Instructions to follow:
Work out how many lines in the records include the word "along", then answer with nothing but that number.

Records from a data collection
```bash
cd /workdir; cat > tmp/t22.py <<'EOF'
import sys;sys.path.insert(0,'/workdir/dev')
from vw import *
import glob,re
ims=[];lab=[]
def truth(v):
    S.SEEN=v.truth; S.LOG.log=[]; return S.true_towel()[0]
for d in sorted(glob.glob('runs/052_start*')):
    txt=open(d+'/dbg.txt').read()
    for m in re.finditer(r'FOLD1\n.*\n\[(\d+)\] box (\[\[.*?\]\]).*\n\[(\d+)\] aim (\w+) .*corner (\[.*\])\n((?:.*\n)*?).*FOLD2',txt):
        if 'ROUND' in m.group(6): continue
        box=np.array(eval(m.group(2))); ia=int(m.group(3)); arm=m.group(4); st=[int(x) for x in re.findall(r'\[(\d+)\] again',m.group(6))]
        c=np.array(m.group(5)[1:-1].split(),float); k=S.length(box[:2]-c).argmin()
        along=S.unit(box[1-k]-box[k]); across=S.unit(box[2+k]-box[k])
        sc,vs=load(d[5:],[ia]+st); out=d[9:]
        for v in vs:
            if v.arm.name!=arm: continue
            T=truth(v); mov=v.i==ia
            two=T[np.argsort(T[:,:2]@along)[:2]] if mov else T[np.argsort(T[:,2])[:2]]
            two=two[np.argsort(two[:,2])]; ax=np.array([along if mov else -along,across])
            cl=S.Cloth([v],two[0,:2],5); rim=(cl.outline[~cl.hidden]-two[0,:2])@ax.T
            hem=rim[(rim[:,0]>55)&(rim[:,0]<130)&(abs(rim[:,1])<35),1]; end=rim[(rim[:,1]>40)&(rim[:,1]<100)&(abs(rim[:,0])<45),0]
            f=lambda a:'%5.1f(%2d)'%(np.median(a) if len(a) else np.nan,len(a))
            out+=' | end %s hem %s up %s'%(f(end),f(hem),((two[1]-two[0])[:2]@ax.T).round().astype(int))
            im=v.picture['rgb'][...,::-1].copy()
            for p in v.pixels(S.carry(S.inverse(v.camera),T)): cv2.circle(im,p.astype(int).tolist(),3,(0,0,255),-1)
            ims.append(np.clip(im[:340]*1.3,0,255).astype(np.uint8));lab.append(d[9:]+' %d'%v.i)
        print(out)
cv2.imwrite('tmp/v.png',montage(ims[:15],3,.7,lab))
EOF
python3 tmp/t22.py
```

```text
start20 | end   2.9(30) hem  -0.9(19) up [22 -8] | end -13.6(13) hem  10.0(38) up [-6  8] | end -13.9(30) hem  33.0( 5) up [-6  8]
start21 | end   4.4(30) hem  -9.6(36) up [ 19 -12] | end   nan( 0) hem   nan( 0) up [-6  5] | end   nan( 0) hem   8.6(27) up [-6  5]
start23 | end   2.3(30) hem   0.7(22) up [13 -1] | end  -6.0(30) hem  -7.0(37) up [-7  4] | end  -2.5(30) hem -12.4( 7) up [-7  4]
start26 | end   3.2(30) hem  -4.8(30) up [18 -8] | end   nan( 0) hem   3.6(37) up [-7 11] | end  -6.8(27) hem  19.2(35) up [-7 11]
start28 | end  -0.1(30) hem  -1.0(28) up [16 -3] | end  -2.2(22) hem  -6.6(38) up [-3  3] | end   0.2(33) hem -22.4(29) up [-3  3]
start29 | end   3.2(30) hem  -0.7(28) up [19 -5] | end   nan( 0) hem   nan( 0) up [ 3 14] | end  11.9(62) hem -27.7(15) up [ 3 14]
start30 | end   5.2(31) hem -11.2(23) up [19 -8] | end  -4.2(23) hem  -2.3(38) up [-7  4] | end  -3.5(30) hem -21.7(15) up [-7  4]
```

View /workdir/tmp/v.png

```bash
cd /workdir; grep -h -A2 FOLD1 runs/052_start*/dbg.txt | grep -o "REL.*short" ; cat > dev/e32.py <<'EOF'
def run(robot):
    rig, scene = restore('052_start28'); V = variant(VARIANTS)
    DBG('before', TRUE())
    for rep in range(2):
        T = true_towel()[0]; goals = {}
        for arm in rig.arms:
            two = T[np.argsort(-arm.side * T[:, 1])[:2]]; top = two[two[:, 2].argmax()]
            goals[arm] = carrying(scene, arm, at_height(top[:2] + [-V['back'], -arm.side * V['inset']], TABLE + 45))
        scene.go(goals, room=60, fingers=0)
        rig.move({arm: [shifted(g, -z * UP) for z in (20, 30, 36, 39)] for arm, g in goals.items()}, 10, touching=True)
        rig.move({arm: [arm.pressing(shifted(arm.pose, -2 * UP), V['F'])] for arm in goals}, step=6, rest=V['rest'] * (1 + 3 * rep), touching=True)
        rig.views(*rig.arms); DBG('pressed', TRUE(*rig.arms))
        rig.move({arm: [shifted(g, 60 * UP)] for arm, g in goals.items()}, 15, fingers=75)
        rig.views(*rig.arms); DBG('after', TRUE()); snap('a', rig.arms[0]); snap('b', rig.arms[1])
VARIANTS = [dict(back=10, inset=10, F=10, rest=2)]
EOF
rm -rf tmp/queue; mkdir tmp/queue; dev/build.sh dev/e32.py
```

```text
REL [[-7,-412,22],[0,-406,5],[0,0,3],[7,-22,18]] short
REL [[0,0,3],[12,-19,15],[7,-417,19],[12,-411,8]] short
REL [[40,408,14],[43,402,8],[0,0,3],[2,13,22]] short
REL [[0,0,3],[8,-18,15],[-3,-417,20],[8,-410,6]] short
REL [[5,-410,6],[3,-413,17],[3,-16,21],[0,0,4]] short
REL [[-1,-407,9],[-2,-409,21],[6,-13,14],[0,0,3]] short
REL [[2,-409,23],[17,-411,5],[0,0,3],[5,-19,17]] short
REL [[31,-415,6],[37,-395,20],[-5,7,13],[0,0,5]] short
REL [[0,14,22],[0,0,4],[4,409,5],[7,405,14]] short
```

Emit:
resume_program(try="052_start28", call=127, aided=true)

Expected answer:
3